薄明と双子の姉妹 (リメイク中) 作:きょうこつ
トゥーク達が来た日から緊迫した雰囲気に包まれた里も明るさを取り戻し、ヨモギ達も里の皆も着々と準備に打ち込んでいった。そんな日が数日続いた時であった。
ある日の昼、フゲンから緊急の招集がかかる。呼ばれたゲンジ達はすぐさま集会所へと向かい、集まった。そこには里の皆皆もいた。すると、奥からフゲンが一枚の文を持ちながら現れ前に立つ。
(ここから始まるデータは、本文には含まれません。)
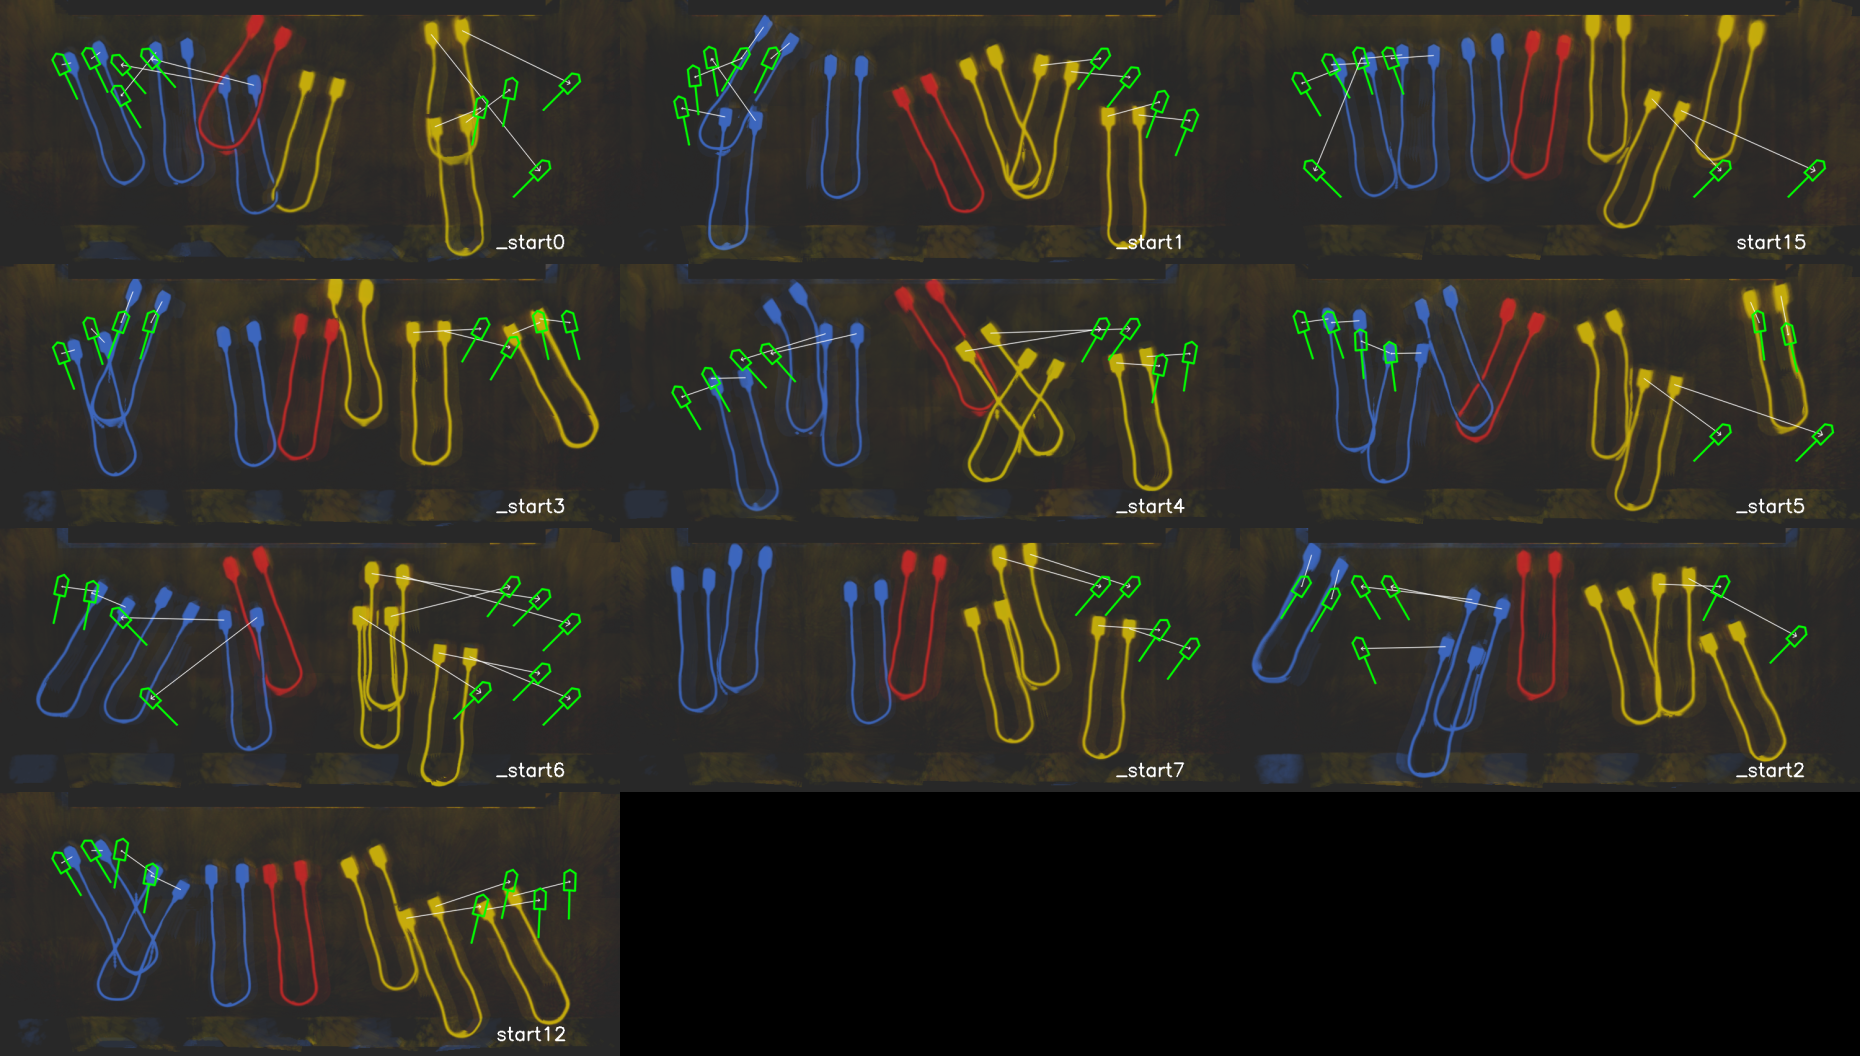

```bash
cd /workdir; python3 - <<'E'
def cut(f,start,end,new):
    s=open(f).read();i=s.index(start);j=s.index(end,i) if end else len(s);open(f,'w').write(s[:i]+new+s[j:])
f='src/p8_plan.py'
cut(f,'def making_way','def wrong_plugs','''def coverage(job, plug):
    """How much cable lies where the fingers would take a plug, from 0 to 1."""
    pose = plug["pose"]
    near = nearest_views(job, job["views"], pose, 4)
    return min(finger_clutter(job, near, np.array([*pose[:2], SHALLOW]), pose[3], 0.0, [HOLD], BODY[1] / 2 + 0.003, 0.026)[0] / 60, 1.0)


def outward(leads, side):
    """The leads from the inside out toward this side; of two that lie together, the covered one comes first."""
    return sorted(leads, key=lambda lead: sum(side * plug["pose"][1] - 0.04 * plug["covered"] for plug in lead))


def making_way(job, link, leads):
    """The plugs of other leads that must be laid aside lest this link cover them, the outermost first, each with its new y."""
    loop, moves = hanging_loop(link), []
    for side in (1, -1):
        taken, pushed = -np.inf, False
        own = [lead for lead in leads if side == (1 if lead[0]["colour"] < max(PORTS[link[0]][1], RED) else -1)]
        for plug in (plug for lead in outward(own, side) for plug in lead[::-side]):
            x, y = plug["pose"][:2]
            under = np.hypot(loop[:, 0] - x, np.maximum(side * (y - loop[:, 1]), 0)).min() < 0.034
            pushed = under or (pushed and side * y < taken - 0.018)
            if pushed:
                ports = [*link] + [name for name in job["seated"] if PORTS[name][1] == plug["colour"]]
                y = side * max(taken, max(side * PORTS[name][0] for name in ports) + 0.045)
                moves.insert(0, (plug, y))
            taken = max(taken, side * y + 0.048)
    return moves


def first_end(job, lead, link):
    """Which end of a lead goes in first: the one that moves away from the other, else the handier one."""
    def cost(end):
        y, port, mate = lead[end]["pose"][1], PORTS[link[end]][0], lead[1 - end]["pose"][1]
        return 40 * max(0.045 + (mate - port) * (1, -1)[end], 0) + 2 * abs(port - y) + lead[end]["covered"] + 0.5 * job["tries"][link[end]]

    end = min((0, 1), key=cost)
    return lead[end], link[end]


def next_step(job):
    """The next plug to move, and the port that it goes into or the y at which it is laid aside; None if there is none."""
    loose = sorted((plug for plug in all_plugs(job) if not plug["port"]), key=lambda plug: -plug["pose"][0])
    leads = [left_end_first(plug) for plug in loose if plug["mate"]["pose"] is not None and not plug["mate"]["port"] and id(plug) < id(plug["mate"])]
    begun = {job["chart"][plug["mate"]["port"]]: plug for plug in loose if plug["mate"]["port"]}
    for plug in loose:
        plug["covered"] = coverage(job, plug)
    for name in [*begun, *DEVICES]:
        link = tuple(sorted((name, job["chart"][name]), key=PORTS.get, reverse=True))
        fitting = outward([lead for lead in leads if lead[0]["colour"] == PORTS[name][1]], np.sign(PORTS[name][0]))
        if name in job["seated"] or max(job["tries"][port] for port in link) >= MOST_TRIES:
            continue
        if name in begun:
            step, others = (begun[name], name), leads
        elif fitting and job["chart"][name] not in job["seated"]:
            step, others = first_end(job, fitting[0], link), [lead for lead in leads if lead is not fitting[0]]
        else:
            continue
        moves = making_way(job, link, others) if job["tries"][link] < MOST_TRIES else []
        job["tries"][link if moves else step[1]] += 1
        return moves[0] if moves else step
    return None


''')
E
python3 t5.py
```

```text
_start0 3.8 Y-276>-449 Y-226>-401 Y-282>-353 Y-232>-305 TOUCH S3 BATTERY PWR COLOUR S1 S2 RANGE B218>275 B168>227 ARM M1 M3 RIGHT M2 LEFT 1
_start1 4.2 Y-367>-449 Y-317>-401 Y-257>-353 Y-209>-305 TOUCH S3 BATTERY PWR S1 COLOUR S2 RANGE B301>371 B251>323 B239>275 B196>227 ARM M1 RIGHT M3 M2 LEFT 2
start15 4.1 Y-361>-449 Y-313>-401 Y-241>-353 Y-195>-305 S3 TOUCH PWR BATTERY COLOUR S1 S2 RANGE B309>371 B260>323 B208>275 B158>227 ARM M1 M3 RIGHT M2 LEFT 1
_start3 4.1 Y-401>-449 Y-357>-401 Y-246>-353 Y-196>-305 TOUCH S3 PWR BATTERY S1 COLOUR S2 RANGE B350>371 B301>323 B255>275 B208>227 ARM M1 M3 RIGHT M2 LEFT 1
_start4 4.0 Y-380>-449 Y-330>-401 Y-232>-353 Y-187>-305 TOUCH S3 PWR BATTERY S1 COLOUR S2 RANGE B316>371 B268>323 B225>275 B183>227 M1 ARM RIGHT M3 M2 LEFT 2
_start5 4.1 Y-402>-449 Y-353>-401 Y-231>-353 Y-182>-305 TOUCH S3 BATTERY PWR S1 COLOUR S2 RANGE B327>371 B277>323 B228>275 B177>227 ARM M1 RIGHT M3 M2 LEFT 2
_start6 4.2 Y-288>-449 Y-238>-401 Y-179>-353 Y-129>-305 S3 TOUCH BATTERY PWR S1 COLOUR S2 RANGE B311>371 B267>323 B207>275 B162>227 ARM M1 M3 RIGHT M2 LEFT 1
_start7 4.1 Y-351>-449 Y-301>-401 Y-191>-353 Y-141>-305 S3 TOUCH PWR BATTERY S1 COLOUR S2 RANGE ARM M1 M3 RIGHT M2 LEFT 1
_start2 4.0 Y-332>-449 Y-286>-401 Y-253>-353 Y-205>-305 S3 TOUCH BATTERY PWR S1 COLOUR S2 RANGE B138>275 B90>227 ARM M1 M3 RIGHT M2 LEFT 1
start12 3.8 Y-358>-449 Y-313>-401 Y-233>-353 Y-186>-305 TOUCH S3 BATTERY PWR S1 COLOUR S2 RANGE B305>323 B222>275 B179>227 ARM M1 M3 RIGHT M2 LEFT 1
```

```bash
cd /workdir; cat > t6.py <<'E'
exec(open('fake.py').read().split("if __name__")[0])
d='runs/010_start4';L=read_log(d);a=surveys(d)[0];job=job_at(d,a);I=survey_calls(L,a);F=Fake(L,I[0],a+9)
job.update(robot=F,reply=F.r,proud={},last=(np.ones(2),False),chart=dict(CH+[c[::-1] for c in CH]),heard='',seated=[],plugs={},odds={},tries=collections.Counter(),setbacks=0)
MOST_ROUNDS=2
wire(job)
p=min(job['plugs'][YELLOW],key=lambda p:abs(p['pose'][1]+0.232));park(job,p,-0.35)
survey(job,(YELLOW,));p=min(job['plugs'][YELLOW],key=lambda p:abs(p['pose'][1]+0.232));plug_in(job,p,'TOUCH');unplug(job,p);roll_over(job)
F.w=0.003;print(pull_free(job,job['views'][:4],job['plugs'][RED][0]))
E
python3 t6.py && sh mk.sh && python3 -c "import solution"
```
「呼び出したのは他でもない。たった今、文が届き近々百竜夜行が起こる事が予測された」
『…!』
その知らせに皆は息を呑み込む。遂に再び訪れた大災害。
「更にその群れの背後にイブシマキヒコの姿も確認された。恐らく此度の百竜夜行は先よりも過酷となるだろう」
それは正に凶報と言える。前回は第二波にてタマミツネやジンオウガといった強力なモンスターが現れたというのに今回はそれ以上かつ元凶であるイブシマキヒコも続いているのだ。
「「「…」」」
辺りには緊迫した空気が流れる。それもそうだ。今回は自然そのものとされる古龍が相手だ。今までとは格が違う。下手をすれば死人がでるだろう。
「古龍が相手か。上等じゃねぇか…!!」
皆が冷や汗を流す中、その空気を断ち切るような豪快な声が響き渡る。
「俺達だけじゃなく師匠もいるんだ。楽勝だよ。な?セルエ」
「おぅ!」
突然としてその場に響き渡る頼もしく猛々しい叫び声。それは拳を合わせるフルガと首の骨を鳴らすセルエの声だった。それに続きククルナも腕と腕を合わせながら骨を鳴らし声を上げる。
「久々に腕がなりますわね…!!師匠もそうでしょう?」
「ま…まぁな…」
すると、ユクモ村のハンター達の声に刺激されたのか、先程まで絶望に染まっていた里の皆も次々と声を上げる。
「そ…そうだ…!!!」
「俺達ならやれるぞ!」
「俺達にはゲンさん達がついてる!!」
皆の顔からはもう災厄に恐れる不安は感じられない。普段ならば絶望に染まるところだが、今の皆には恐れという感情が微塵も存在しなかった。
たとえ前回よりも強力なモンスターが現れようと、里にはゲンジ達に加えて多くのハンター達がいる。更にフルガとセルエの雄叫び。それが皆を活気立てていたのだ。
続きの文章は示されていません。